I have opted to refer to compassion as a ‘feeling’ because, in my view, it is a more capacious word than alternatives like ‘affect’ (in early modern English a synonym for ‘intention’ or ‘disposition’), ‘passion’ (a physiological state) or ‘emotion’ (a synonym for ‘commotion’, ‘disturbance’ or ‘agitation’ that could be applied to political events as well as mental states). ‘Feeling’ does not eliminate the precise meanings of the other terms; it enfolds them. In English at least, ‘feeling’ can refer to (1) the act of sensing, (2) the capacity to sense, (3) the state of sensing and (4) the consciousness of sensing. An additional advantage of the term ‘feeling’ is that it comes to us already theorised in Raymond Williams’s concept ‘structures of feeling’. In The Long Revolution (1977), Williams demonstrated the phrase’s utility in bringing together political ideology, subjective experience (individual and collective), genre and media. Williams is the inspiration for the attention I give to drama in the analysis that follows. No less important to my discussion is Williams’s late idea of the ‘pre-emergence’ of new ‘structures of feeling’ in works of fiction, especially drama. That is to say, works of fiction may facilitate new ways of being and feeling and not just represent already-existing ways of being and feeling, as cultural materialist critics assume. Shakespeare attempts that ‘pre-emergence’, I believe, throughout his dramatic works (his contribution to the co-authored play Sir Thomas More will be examined below), but particularly in late works like The Tempest.

Character, custom, sites, representations: I shall take up these four aspects of ethos one by one and consider how each helps us understand the workings of compassion in the culture of early modern England. I will be limiting my frame of reference to the period I know best, 1560–1660. Politically, these dates extend from the first year of Elizabeth I’s reign to the last year of the Commonwealth and the Restoration of monarchy with the accession of Charles I. Throughout this hundred-year period there was religious discord, ever more intense, which finally erupted in the establishment of a more radically Protestant church and then a return to the more liberal religious arrangements that had been overthrown. Amid these political changes, as we shall see, compassion toward religious dissenters became a huge issue. Philosophically, the period 1560–1660 witnessed a shift from an eclectic Humanistic philosophy that combined elements of Stoicism with Christian doctrine to the beginnings of Enlightenment rationalism, with important consequences for ‘feeling’ as a component of ‘thought’.

Ethos as Character

Choice and utterance: those two external markers of ethos as character are explicitly addressed in philosophy books, advice books and religious writings.
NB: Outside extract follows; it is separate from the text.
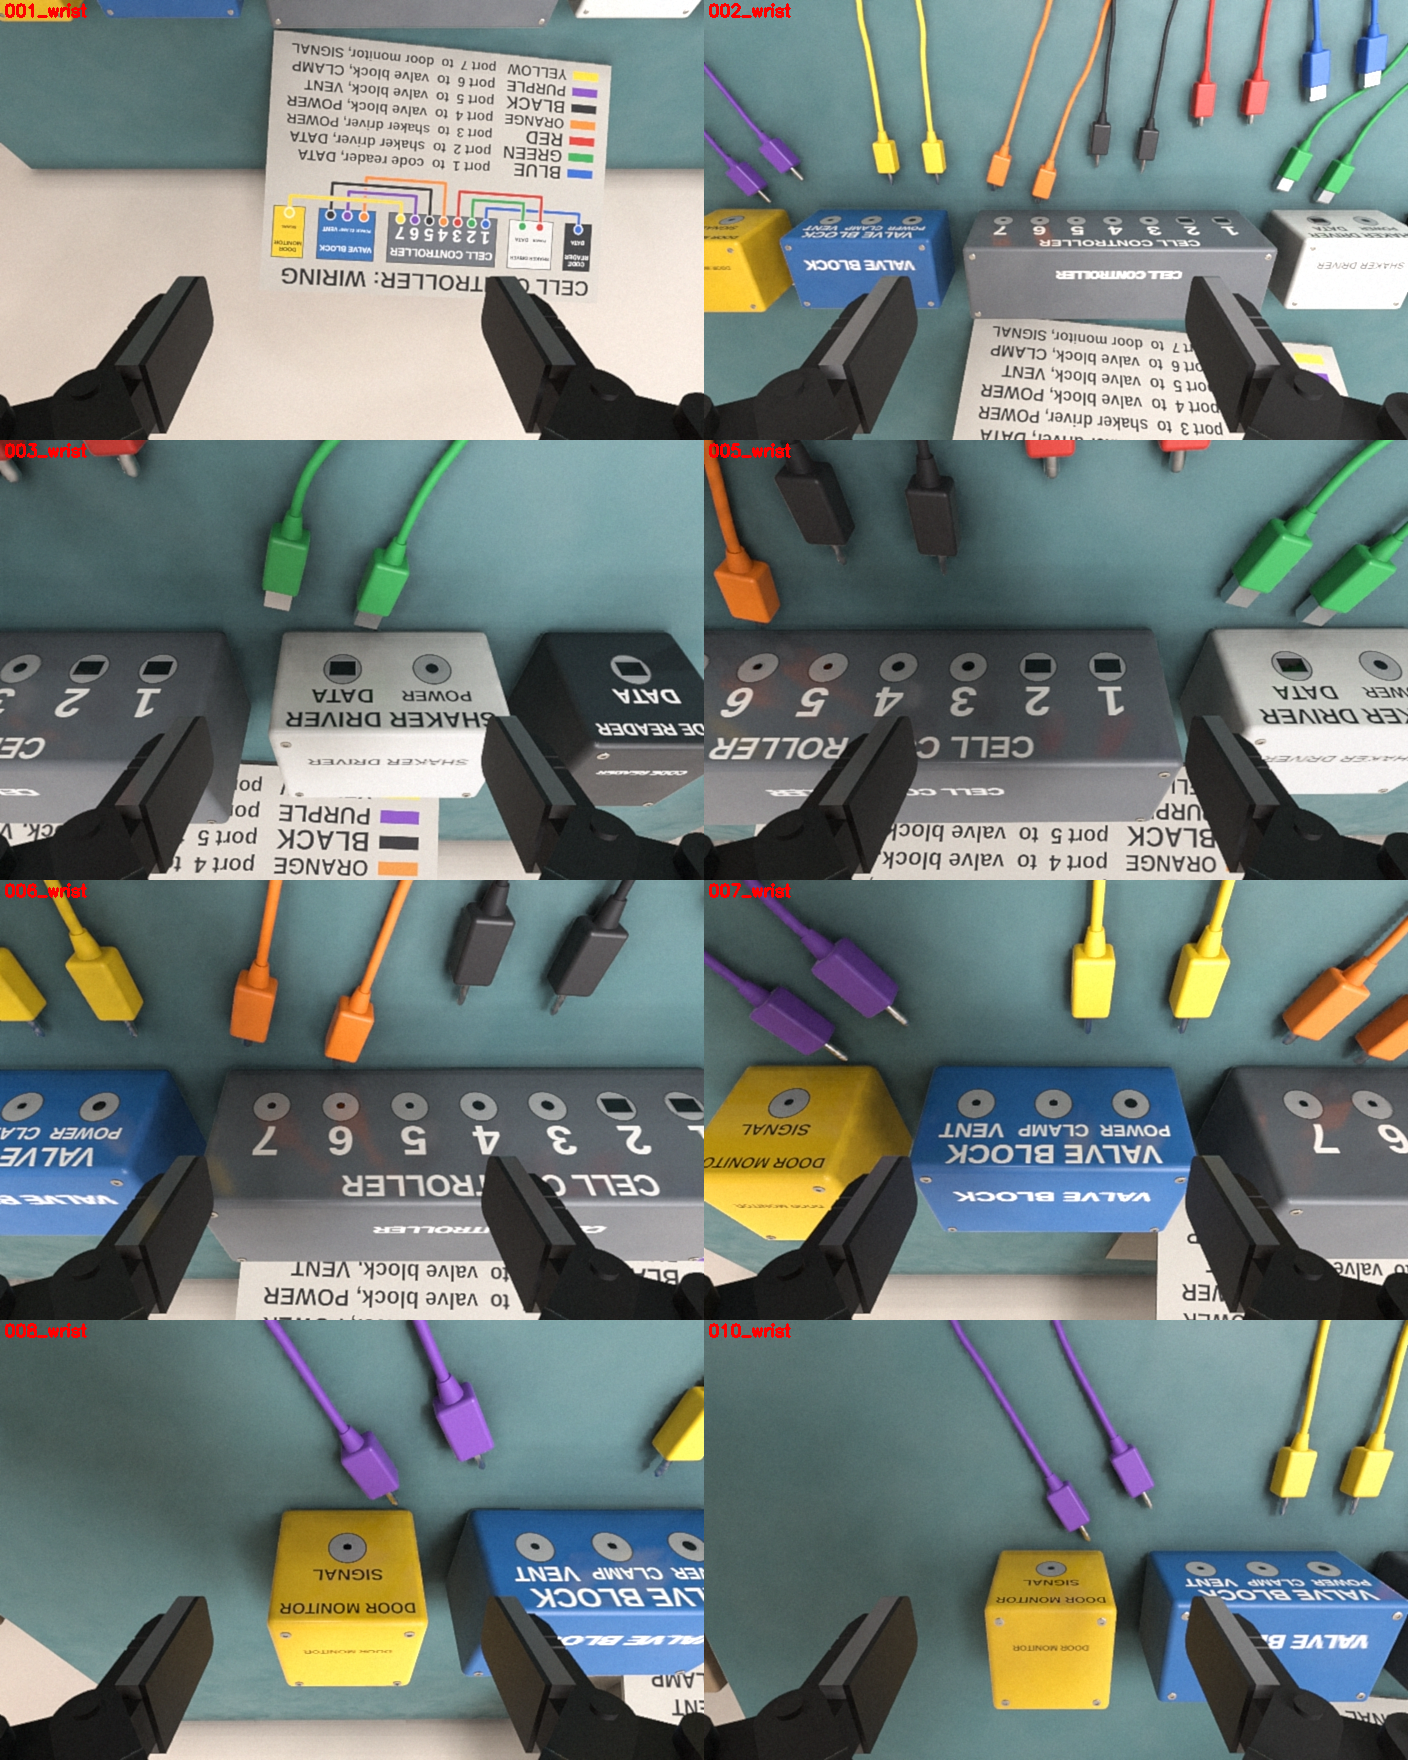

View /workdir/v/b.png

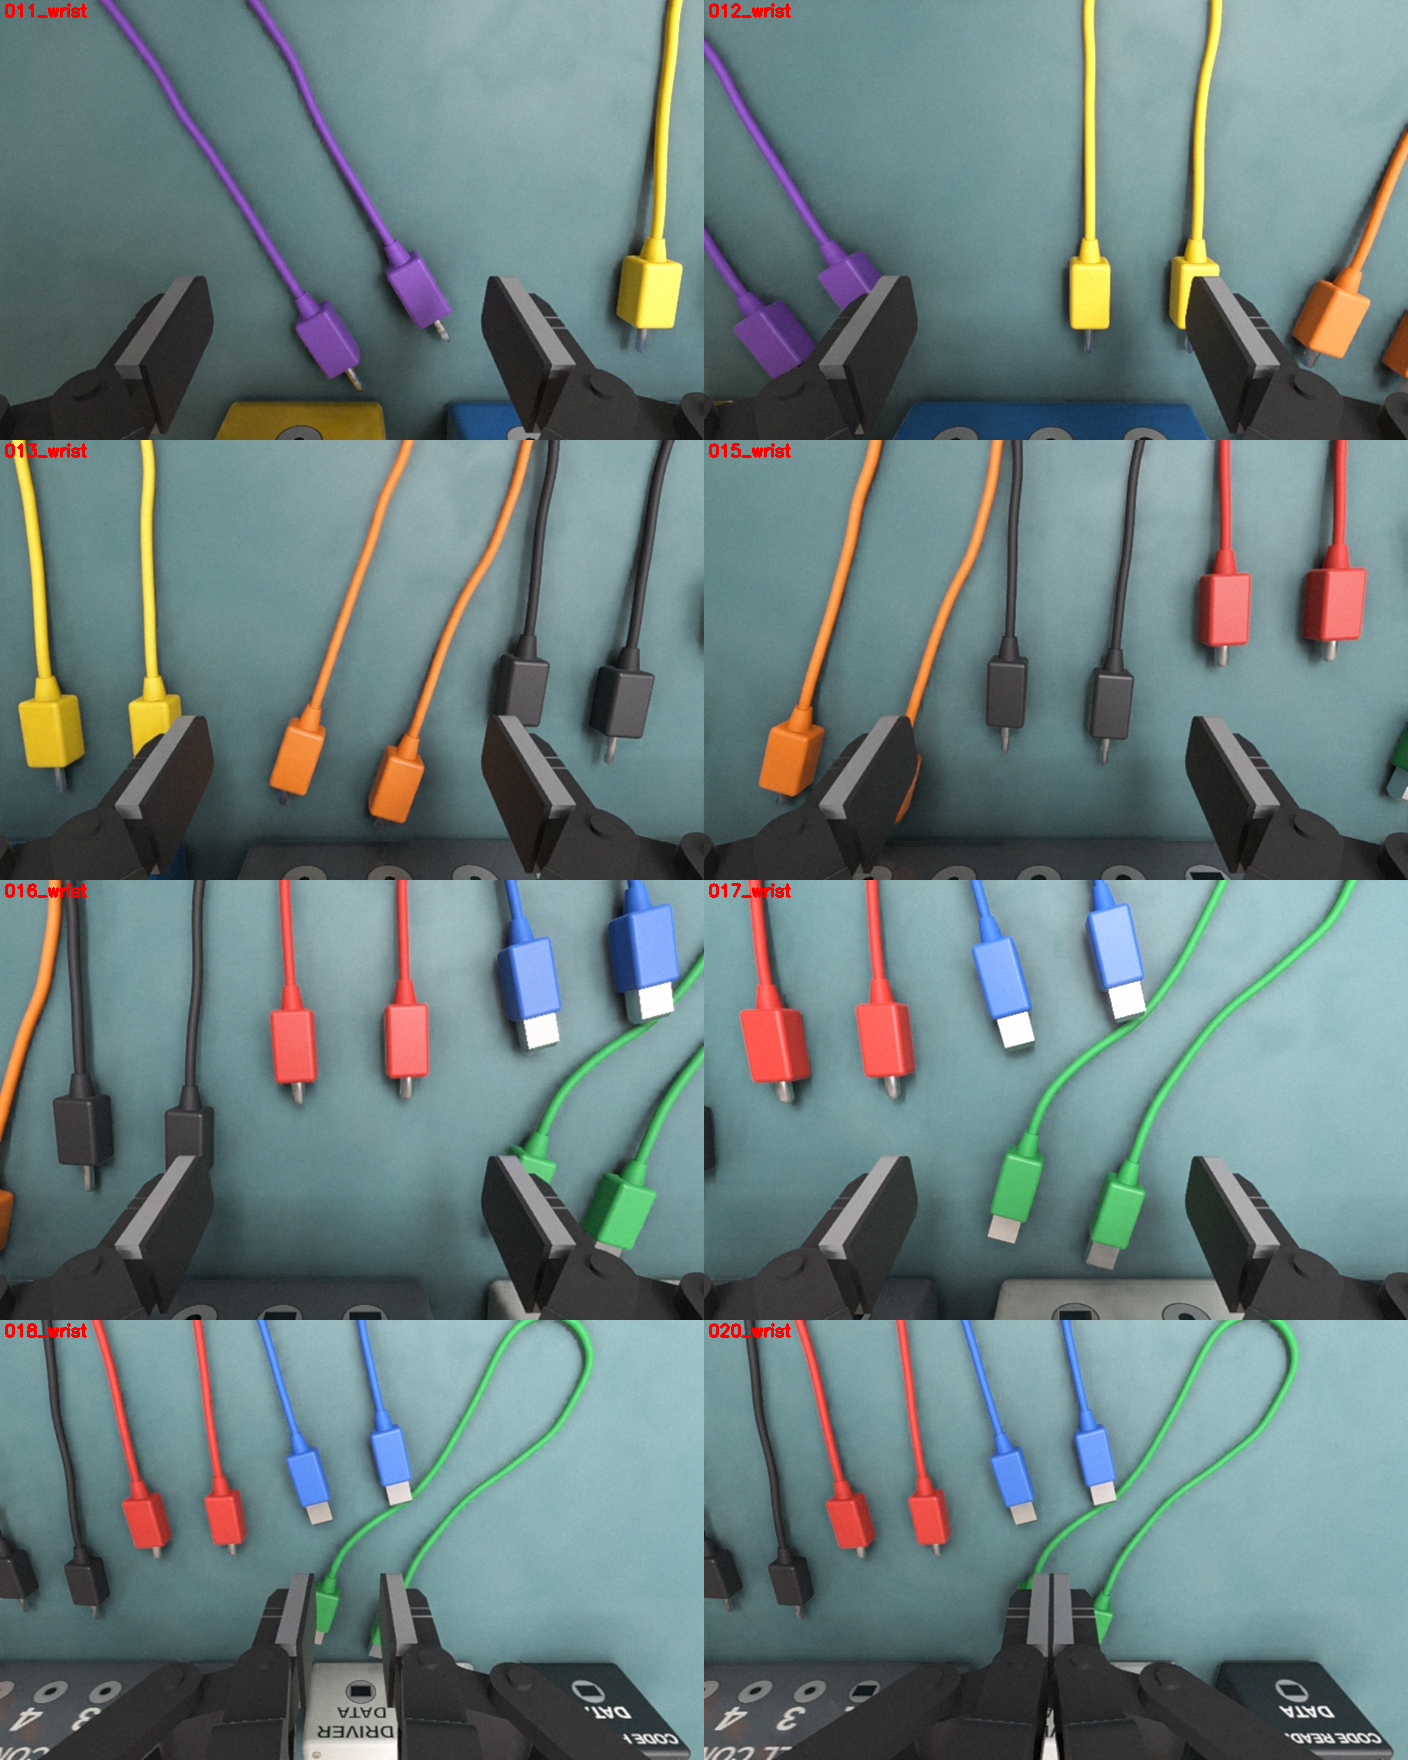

As I noted in the beginning of this chapter, early modern philosophy entertained two quite opposite ideas about compassion. Against the examples of Jesus Christ and the Good Samaritan had to be weighed condemnation of all the passions, even compassion, in Stoic philosophy. Bacon’s encomium of compassion in his essay ‘Of Goodness and Goodness of Nature’ can stand as an expression of the Christian idea:

The parts and signs of goodness are many. If a man be gracious, and courteous to strangers, it shows, he is a citizen of the world; and that his heart is no island, cut off from other lands; but a continent, that joins to them. If he be compassionate, towards the afflictions of others, it shows that his heart is like the noble tree, that is wounded itself, when it gives the balm. If he easily pardons and remits offences, it shows, that his mind is planted above injuries; so that he cannot be shot. If he be thankful for small benefits, it shows, that he weighs men’s minds, and not their trash. But above all, if he have St. Paul’s perfection, that he would wish to be an anathema from Christ, for the salvation of his brethren, it shows much of a divine nature, and a kind of conformity with Christ himself.7

Diametrically opposite to such sentiments is the stark advice voiced by Cicero in Tusculan Disputations. Compassion is condemned as just another ‘perturbation’ of the mind that, according to the Stoics, a wise man will avoid. But the ideal, Cicero’s spokesman M— ultimately concludes, is finding a middle way between conflicting passions: ‘For virtue, is not contrary to any perturbation but a mean betwixt two of them’ (sig. T3). It is worth observing that the Stoics’ sense of passions, all passions, as ‘perturbations’, survives in our word ‘emotion’. ‘Every perturbation’, M— observes, ‘because of opinions troublously tossing to and fro, is always moving’ (sig. T3). Movement, powerful movement, is common to both ‘perturbations’ and ‘emotions’. As Michael Schoenfeldt has demonstrated in his book Bodies and Selves in Early Modern England, control of the passions was crucial to creating a sense of ‘inwardness’ – the very opposite of ‘getting in touch with your feelings’.8

A middle way between Stoic control of the passions and Christian encouragement of compassion is spelled out in Thomas Wright’s The Passions of the Mind in General (1604, rev. ed. 1630). It is ironic that someone generally so hostile to passions as Wright has become in our own time a major authority on early modern psychology. Steven Mullaney in The Reformation of Emotions in the Age of Shakespeare argues that most recent commentators on The Passions of the Mind in General have attended to only the first of Wright’s concerns, the somatic workings of sensation, to the exclusion of his two other concerns: social formations (including rhetoric) and the rational soul, as the entity that is in ultimate control of ‘mind’ – or should be. The passions, as Mullaney quotes from Wright, are neither material like bodily humours nor immaterial like the soul. Rather, ‘they “stand betwixt these two extremes,” as Wright tells us, “and border upon them both”, so that they “inhabit both the confines of sense and reason”’.9

Even in this more expansive scheme, however, Wright regards the passions as potentially dangerous. He makes an exception for compassion:

if the passions of the mind be not moderated according to reason … immediately the soul is molested with some malady. But if the humors be kept in a due proportion, they are the preservatives of health, and perhaps health itself. By this discourse may be gathered that passions are not only not wholly to be extinguished (as the Stoics seemed to affirm) but sometimes to be moved and stirred up for the service of virtue, as learnedly Plutarch teacheth: for mercy and compassion will move us often to pity, as it did Job… . ‘Compassion grew with me from my infancy, and it came with me out of my mother’s womb’. Therefore he declareth what succor he gave to the poor

(Job 31:18).10

If ethos as character is a moral choice, Wright offers here a way of combining Stoic restraint with an embrace of compassion’s ‘out-going-ness’, if I can put it that way: compassion’s emergence out of the compassionate person’s very body.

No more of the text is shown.